Like he'd abandoned me.

I left the apartment and descended the stairs carefully, my earlier adrenaline fading into bone-deep exhaustion. The old man was still in his chair, but he'd fallen asleep. I let myself out quietly.

The night air hit my face like a slap, cold and cleansing. I walked to my car on autopilot, unlocked it, got in. Sat there with my hands on the steering wheel, staring at nothing.

My phone buzzed. Emily: Status check. You okay?

Fine, I typed back. Heading home.

Her response came immediately: Find anything?

Maybe. I'll know more tomorrow.

I started the engine, but before pulling into traffic, I opened a new message to Alexander: Found a damaged phone. Old model, cracked screen, bent charging port. Need you to recover whatever data's on it. Urgent.

His reply arrived as I merged onto the highway: Bring it by tomorrow. I'll see what I can do.

I glanced in the rearview mirror at the building receding behind me. Part of me wanted to burn it down, erase that place and everything it represented.

But the past couldn't be burned away. Only excavated. Examined. Understood.
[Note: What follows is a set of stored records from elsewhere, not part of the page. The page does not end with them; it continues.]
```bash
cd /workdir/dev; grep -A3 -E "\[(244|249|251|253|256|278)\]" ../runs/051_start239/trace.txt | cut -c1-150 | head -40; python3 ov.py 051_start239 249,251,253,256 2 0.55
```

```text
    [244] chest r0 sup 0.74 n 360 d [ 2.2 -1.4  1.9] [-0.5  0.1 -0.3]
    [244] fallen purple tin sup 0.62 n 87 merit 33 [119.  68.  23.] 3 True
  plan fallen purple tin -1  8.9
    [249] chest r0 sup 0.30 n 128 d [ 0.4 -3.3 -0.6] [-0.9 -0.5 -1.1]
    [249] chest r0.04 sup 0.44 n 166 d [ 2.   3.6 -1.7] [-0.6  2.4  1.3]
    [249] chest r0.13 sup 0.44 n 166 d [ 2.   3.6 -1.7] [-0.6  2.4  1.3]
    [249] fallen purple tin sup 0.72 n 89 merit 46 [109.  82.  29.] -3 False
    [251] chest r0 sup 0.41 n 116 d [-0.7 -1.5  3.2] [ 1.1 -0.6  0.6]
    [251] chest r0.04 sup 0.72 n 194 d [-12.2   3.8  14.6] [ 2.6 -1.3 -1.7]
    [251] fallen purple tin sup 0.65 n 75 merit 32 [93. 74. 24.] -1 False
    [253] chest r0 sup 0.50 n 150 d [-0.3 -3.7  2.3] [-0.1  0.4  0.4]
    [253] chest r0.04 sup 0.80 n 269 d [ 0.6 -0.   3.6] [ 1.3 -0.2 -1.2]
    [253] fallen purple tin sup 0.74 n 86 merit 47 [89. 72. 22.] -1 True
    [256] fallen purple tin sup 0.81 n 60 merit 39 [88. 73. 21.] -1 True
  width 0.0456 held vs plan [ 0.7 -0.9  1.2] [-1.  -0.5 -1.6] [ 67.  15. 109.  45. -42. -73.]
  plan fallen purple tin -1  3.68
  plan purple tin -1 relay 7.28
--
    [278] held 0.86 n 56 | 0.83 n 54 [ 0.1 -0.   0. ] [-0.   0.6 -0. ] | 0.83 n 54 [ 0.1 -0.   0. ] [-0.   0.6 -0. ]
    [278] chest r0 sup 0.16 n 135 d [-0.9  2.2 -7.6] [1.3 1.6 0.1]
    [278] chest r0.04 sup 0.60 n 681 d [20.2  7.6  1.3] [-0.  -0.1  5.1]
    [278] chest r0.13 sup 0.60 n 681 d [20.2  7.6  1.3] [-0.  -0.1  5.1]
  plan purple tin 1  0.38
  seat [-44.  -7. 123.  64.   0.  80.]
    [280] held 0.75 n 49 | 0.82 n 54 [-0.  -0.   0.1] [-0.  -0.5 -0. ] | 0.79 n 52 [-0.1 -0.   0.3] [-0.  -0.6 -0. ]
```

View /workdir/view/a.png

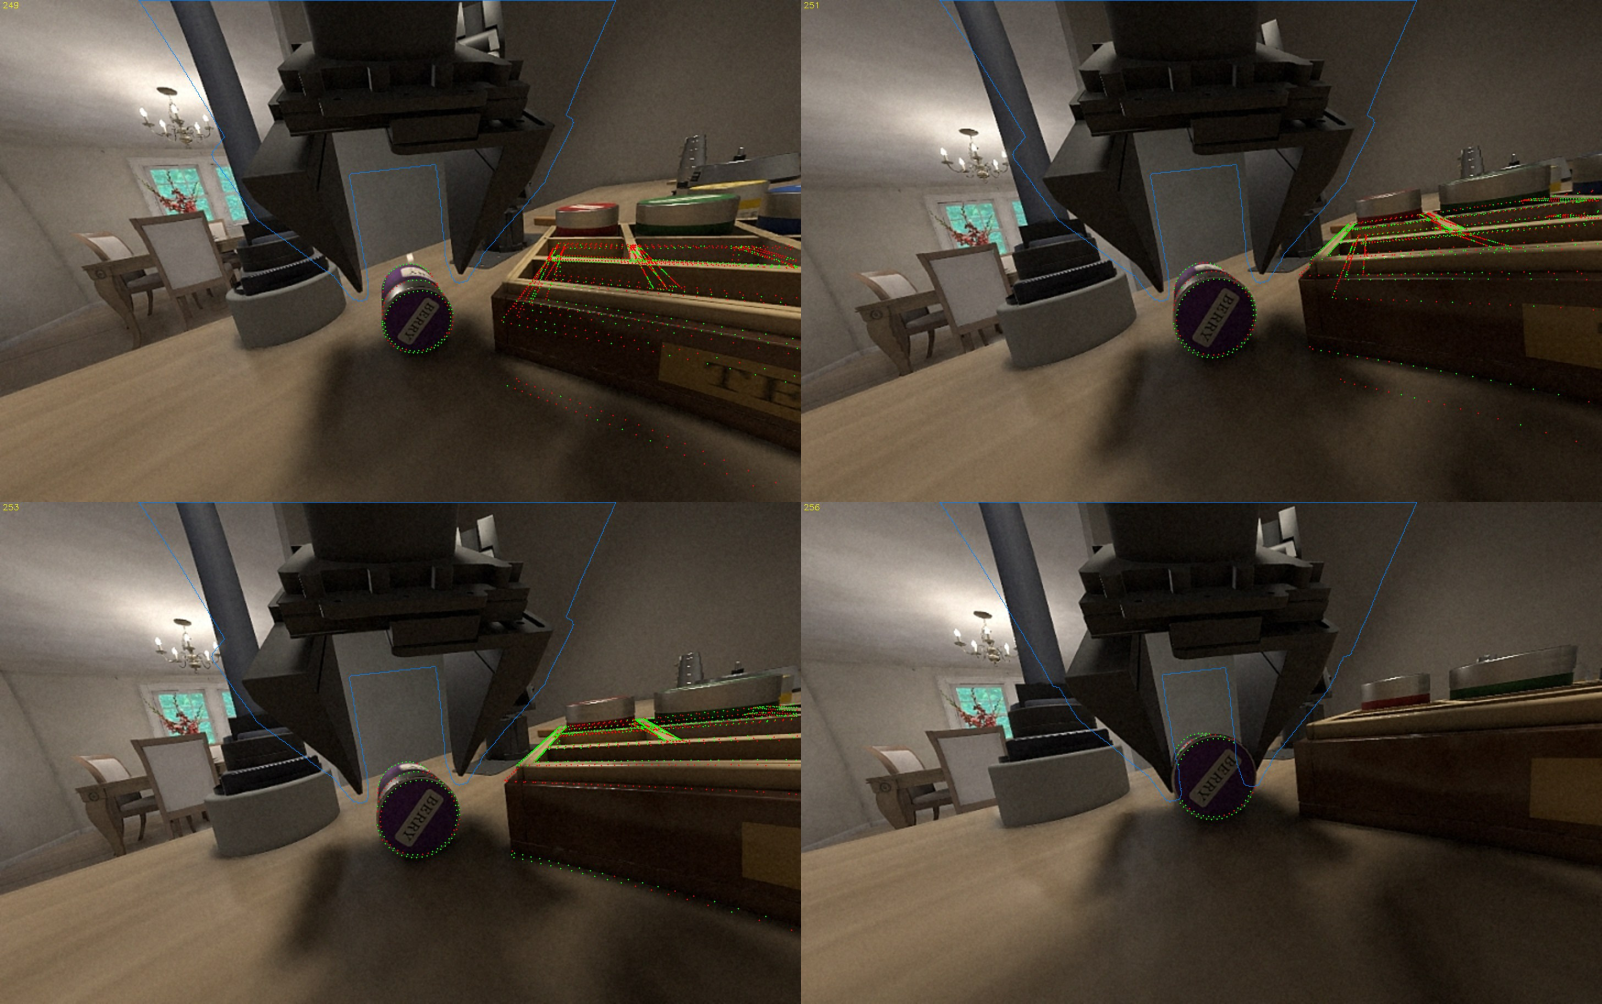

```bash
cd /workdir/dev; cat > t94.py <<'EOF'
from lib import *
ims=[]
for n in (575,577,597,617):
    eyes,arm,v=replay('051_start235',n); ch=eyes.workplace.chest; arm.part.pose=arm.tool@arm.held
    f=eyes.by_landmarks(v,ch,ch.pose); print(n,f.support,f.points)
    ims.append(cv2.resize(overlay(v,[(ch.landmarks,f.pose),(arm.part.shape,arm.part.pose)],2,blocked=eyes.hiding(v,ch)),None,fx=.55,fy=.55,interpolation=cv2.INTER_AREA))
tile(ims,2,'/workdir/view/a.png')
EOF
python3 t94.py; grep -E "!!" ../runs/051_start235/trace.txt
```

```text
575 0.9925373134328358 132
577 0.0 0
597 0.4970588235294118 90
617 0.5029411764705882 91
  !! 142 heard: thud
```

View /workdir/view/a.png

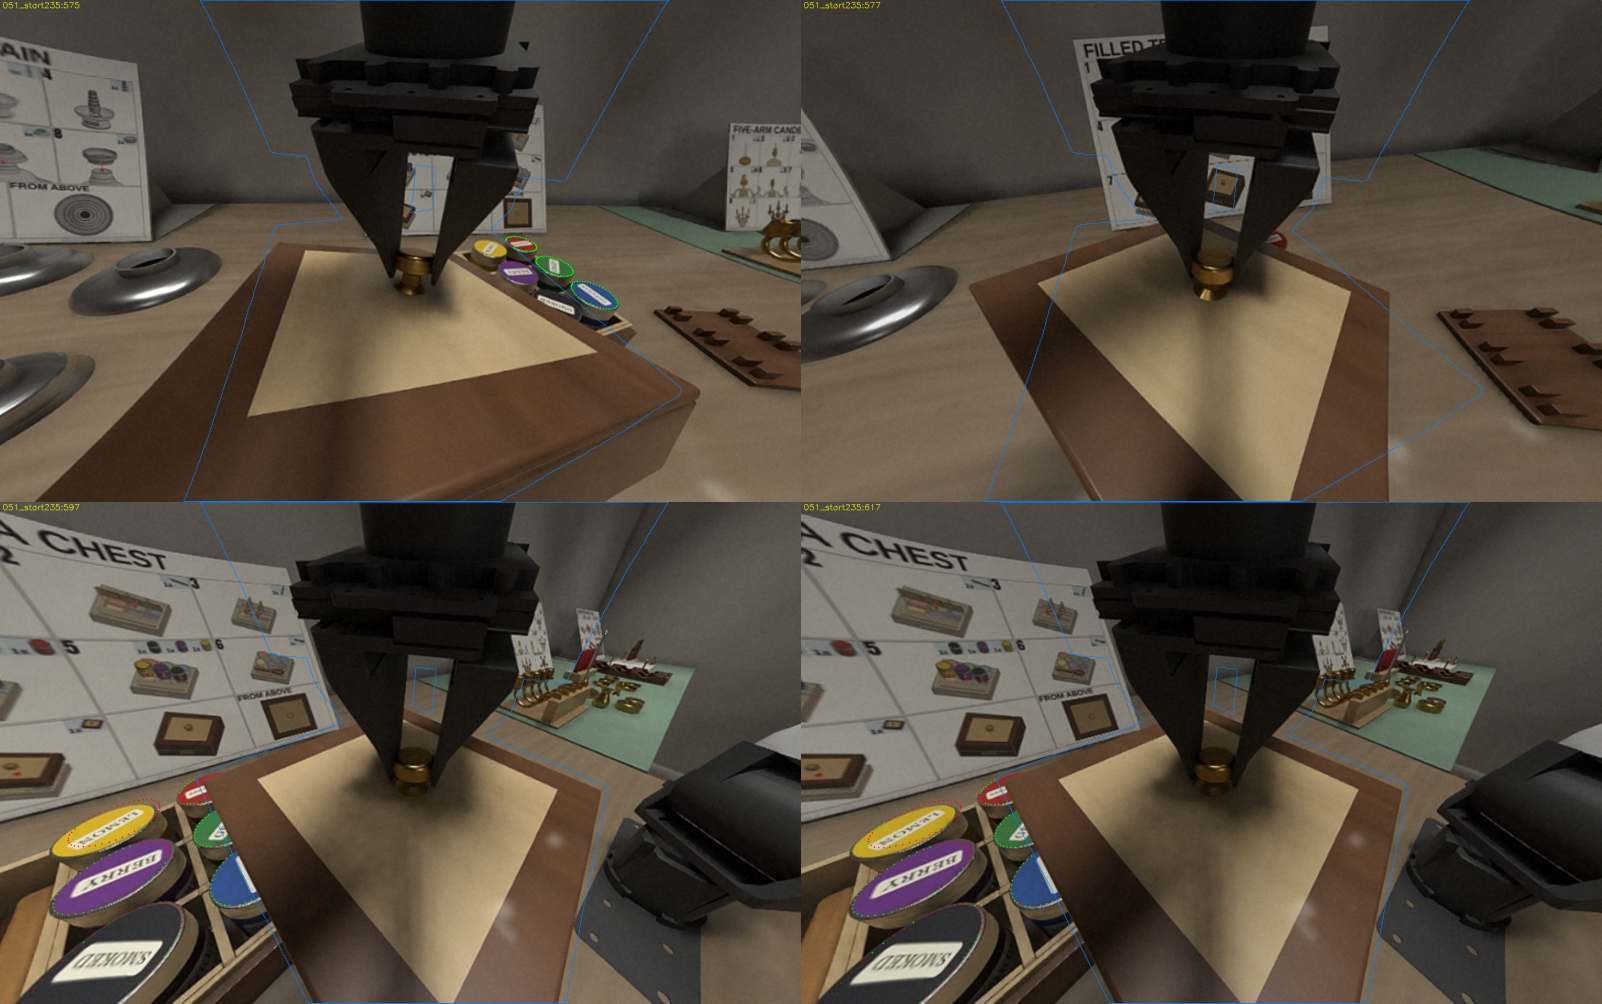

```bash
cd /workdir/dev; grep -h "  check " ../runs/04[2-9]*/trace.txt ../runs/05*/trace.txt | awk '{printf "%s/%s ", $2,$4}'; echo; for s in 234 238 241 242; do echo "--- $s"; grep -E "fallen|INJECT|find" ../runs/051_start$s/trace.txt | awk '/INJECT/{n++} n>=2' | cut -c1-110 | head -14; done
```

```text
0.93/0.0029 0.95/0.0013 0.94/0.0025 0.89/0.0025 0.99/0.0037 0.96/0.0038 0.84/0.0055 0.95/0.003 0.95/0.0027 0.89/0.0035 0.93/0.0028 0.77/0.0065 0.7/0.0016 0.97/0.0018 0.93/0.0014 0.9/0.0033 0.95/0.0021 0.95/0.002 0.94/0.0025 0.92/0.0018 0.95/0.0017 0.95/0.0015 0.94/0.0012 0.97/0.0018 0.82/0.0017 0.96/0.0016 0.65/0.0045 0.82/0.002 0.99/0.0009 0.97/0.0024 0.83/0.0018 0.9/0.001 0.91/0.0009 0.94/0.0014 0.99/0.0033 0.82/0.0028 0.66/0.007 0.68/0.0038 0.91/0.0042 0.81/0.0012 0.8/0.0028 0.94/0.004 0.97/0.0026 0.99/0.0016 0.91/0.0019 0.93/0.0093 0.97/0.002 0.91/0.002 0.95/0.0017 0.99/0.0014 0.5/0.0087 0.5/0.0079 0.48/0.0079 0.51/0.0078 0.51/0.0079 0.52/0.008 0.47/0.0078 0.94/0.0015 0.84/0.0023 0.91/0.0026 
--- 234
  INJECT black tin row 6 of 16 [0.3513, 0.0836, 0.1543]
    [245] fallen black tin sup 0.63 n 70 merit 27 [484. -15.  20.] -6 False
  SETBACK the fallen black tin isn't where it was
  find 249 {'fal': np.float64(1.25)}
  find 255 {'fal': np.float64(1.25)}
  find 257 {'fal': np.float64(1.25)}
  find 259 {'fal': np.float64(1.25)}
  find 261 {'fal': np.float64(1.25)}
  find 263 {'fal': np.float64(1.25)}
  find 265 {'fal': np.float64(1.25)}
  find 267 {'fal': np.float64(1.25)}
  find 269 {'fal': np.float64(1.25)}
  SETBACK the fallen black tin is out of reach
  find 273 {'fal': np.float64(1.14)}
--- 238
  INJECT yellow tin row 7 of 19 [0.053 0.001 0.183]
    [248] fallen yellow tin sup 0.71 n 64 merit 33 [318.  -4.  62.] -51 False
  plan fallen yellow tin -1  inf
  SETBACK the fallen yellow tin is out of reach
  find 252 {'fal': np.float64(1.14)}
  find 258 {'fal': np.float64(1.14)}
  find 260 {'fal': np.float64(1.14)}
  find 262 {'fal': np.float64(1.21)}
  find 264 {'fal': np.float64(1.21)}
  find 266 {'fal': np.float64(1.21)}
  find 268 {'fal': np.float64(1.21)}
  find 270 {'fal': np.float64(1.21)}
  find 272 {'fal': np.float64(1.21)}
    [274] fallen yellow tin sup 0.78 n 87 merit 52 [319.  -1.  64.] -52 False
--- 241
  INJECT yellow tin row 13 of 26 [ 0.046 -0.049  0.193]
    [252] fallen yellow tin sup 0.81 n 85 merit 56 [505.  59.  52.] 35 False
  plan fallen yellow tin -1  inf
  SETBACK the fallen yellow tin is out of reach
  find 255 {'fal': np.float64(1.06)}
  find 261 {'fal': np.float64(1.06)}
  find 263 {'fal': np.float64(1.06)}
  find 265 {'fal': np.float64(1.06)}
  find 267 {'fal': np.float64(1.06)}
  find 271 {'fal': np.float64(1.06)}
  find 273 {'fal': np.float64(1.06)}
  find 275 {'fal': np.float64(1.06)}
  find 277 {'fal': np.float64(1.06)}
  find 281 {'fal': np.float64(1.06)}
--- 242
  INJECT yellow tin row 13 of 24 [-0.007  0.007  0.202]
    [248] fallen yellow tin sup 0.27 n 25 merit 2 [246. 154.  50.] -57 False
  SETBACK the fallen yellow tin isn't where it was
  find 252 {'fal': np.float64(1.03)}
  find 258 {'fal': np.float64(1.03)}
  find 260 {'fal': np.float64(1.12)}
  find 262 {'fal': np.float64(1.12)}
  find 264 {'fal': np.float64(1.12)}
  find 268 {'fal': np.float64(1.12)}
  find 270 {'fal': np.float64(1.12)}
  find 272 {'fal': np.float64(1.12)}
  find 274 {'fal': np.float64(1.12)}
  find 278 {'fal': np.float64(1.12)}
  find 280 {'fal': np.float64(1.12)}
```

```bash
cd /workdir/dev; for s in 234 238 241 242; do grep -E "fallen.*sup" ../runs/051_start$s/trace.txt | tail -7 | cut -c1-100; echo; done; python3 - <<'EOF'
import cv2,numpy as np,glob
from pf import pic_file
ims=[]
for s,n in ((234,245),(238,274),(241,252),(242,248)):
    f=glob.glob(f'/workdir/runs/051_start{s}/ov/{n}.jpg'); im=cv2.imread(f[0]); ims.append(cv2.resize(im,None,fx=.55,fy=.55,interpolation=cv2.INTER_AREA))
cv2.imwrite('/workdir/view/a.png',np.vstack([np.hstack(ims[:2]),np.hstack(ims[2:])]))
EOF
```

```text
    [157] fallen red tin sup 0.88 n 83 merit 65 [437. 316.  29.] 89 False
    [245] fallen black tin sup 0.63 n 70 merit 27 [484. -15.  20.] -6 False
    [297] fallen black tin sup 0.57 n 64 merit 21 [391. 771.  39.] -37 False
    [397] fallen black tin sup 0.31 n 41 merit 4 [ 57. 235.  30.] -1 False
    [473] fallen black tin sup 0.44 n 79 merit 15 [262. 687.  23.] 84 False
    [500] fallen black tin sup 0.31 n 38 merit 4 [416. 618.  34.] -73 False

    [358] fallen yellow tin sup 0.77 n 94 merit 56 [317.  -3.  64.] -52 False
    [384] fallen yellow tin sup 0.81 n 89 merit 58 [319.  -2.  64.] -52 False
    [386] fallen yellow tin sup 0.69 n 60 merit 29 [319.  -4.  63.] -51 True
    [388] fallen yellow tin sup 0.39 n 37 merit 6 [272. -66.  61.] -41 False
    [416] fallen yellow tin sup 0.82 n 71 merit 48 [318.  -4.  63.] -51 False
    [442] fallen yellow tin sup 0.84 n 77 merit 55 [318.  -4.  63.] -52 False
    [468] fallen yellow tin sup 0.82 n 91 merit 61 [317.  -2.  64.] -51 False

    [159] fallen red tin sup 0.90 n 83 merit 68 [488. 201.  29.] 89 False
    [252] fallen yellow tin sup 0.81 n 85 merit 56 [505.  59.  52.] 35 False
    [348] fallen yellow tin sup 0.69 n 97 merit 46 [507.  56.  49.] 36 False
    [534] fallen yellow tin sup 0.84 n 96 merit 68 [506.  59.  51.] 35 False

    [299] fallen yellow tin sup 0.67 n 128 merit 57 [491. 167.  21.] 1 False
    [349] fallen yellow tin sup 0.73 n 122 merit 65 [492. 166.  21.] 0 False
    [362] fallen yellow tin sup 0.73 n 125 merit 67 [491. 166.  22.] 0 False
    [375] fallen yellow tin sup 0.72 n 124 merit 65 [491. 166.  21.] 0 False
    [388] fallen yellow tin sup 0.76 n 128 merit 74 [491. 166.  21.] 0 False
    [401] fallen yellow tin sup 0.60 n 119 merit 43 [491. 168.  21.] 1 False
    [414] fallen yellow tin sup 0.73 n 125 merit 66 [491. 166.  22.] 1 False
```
And then, maybe, left behind.

I drove home through the quiet streets, my mind already turning toward tomorrow. The phone held secrets—I was certain of that with the same instinct that had kept me alive through childhood. What those secrets were, I'd learn soon enough.

In the meantime, I had work to do. Evidence to gather. A mother who'd become an enemy and a father who'd always been one.

They'd made me a weapon without meaning to. All those years of survival training, of learning to swallow pain and plot six moves ahead. Of becoming someone who could smile through dinner while planning her escape.

Now I'd turn that training against them.

The thought should have scared me. Instead, as I pulled into my parking garage, I felt something close to peace.

Or maybe just the cold comfort of purpose.